The Offer is not being made, directly or indirectly, in or into Australia, Canada, Hong Kong, Japan, New Zealand, South Africa or the United States of America by use of mail or any other means or instrumentality (including, without limitation, facsimile transmission, electronic mail, telex, telephone and the Internet) of interstate or foreign commerce, or of any facility of national security exchange, of Australia, Canada, Hong Kong, Japan, New Zealand, South Africa or the United States of America, and the Offer cannot be accepted by any such use, means, instrumentality or facility of, or from within, Australia, Canada, Hong Kong, Japan, New Zealand, South Africa or the United States of America. Accordingly, this press release and any documentation relating to the Offer are not being and should not be mailed or otherwise distributed, forwarded or sent into Australia, Canada, Hong Kong, Japan, New Zealand, South Africa or the United States of America. EE Intressenter will not deliver any consideration from the Offer into Australia, Canada, Hong Kong, Japan, New Zealand, South Africa or the United States of America.

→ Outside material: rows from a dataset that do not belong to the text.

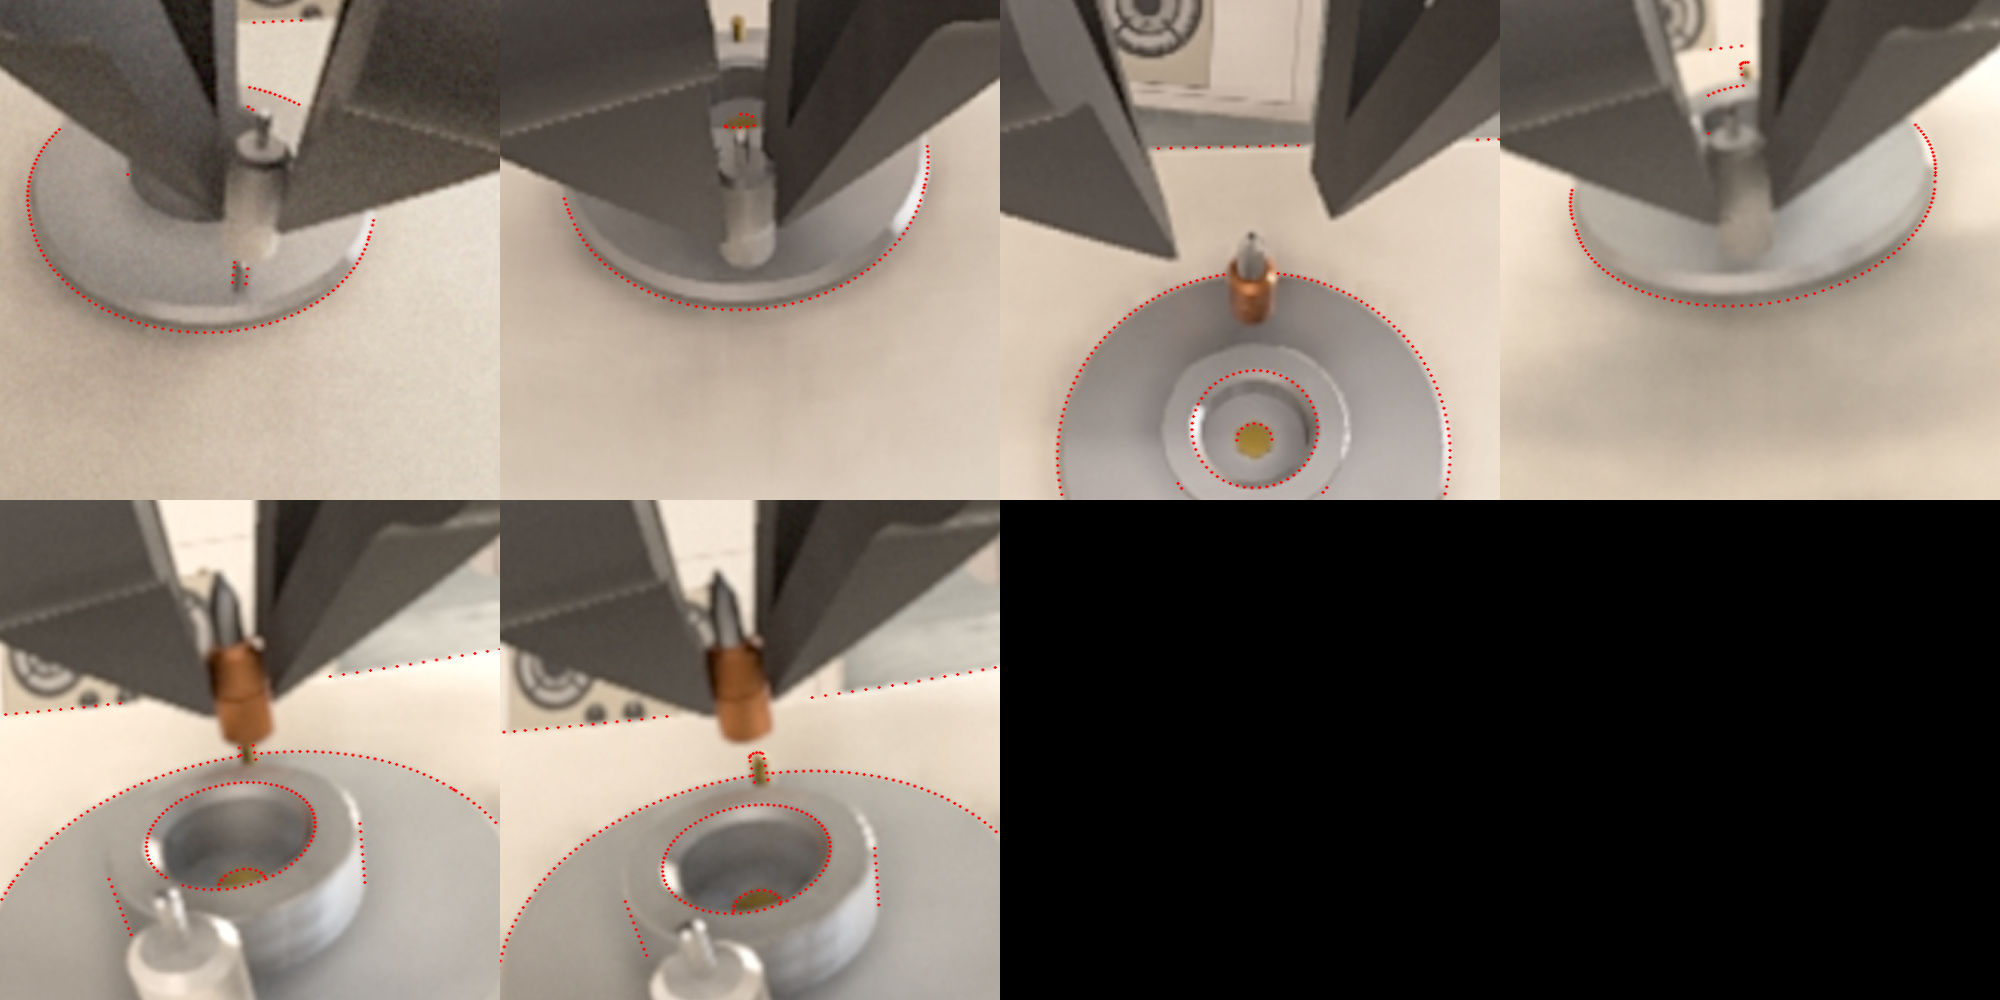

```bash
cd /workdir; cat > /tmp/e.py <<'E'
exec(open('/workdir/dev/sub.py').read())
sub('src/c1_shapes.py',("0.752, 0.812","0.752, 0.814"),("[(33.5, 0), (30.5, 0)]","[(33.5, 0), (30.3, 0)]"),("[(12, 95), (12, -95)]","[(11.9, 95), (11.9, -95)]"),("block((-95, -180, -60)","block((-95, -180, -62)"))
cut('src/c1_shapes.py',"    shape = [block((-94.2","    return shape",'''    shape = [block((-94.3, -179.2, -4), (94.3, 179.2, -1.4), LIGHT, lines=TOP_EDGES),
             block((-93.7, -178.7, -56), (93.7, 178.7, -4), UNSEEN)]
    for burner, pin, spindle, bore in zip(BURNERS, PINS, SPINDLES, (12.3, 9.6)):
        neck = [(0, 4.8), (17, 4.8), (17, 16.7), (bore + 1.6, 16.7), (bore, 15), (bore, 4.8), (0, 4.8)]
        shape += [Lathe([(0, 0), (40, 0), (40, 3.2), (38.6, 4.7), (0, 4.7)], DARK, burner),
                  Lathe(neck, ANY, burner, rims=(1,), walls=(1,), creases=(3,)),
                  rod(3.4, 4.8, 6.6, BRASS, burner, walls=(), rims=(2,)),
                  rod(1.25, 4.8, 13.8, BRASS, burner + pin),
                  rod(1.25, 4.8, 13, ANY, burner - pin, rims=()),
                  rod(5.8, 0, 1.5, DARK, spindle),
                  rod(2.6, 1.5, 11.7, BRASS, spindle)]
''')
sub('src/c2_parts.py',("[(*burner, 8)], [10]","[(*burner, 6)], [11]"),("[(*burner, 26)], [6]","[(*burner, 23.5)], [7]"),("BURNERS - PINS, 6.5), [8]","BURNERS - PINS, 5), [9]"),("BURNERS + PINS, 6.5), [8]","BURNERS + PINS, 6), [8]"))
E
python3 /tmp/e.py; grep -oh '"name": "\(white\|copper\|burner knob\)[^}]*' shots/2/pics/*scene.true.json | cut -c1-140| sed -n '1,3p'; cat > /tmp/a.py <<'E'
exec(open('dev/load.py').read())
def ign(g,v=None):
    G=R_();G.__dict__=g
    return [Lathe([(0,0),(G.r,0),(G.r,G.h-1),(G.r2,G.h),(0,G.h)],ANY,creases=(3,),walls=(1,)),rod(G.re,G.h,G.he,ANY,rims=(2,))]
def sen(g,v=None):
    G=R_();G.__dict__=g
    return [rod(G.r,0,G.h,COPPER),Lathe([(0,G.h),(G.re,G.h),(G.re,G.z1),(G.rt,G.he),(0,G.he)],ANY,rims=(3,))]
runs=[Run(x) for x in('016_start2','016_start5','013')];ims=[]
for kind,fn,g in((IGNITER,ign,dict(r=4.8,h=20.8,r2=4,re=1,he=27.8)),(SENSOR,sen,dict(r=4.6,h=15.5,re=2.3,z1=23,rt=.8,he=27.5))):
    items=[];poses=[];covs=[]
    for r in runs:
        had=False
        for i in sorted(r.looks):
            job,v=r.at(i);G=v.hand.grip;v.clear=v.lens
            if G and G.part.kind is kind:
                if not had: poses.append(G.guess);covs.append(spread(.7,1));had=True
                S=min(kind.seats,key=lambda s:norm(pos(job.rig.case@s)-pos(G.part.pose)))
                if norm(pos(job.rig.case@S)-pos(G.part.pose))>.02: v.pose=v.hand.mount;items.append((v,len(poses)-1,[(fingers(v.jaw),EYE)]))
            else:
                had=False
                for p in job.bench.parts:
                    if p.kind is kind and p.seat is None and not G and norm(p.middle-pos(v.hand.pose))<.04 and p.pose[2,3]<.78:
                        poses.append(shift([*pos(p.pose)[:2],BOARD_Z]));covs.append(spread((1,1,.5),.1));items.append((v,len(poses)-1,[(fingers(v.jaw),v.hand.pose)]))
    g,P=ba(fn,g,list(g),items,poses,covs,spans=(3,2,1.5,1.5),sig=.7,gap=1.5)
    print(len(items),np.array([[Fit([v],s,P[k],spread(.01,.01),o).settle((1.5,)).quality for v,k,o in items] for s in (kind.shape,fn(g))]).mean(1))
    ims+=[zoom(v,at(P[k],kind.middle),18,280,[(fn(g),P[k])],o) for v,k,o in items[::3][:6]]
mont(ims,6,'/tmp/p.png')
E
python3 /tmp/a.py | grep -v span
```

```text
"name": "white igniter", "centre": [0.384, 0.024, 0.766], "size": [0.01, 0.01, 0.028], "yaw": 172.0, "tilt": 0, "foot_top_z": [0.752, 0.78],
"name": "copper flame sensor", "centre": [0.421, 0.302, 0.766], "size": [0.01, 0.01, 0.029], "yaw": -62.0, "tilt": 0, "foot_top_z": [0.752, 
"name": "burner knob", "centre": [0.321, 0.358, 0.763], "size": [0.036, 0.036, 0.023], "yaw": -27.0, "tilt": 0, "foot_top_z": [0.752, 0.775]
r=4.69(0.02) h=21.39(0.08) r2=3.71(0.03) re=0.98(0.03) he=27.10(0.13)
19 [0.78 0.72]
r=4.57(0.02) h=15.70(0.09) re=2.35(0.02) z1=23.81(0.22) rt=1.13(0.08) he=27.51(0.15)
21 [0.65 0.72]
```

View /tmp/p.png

Statements in this press release relating to future status or circumstances, including statements regarding future performance, growth and other trend projections and the other benefits of the Offer, are forward-looking statements. These statements may generally, but not always, be identified by the use of words such as “anticipates”, “intends”, “expects”, “believes”, or similar expressions. By their nature, forward-looking statements involve risk and uncertainty because they relate to events and depend on circumstances that will occur in the future. There can be no assurance that actual results will not differ materially from those expressed or implied by these forward-looking statements due to many factors, many of which are outside the control of EE Intressenter and Cherry.


[1] Under name change from Goldcup 17805 AB.

[2] Owned by Örpen Kisacikoglu.

[3] Owned by Morten Klein.

[4] Owned by Björn Grene.

[5] Based on 105,668,026 shares. If, prior to settlement of the Offer, Cherry pays dividend or makes any other value transfer to shareholders, the Offer as set out above will be reduced accordingly.

[6] Given that Morten Klein, who is participating in the Offer on the Offeror’s side through Klein Group AS, is also Chairman of the Board of Directors of Cherry, the Independent Bid Committee consisting of Gunnar Lind, Johan Moazed and Jörgen Olsson was appointed on 16 October 2018 and has since handled questions related to the Consortium and the Offer. Rolf Åkerlind was elected to the Board of Directors on 21 November 2018 and has since been part of the Independent Bid Committee.

[7] Prunus Avium Ltd owns 25,903,835 shares of series B, corresponding to 24.5 percent of the shares and 17.2 percent of the votes; Klein Group AS owns 500,000 shares of series A and 14,431,035 shares of series B, corresponding to 14.1 percent of the shares and 12.9 percent of the votes; Audere Est Facere AS owns 3,750,000 shares of series B, corresponding to 3.5 percent of the shares and 2.5 percent of the votes; Pontus Lindwall owns 280,495 shares of series A and 1,825,050 shares of series B, corresponding to 2.0 percent of the shares and 3.1 percent of the votes; Berkay Reyhan owns 1,687,985 shares of series B, corresponding to 1.6 percent of the shares and 1.1 percent of the votes; and Can Yilanlioglu owns 1,721,968 shares, corresponding to 1.6 percent of the shares and 1.1 percent of the votes.

[8] Based on 105,668,026 shares. If, prior to settlement of the Offer, Cherry pays dividend or makes any other value transfer to shareholders, the Offer as set out above will be reduced accordingly.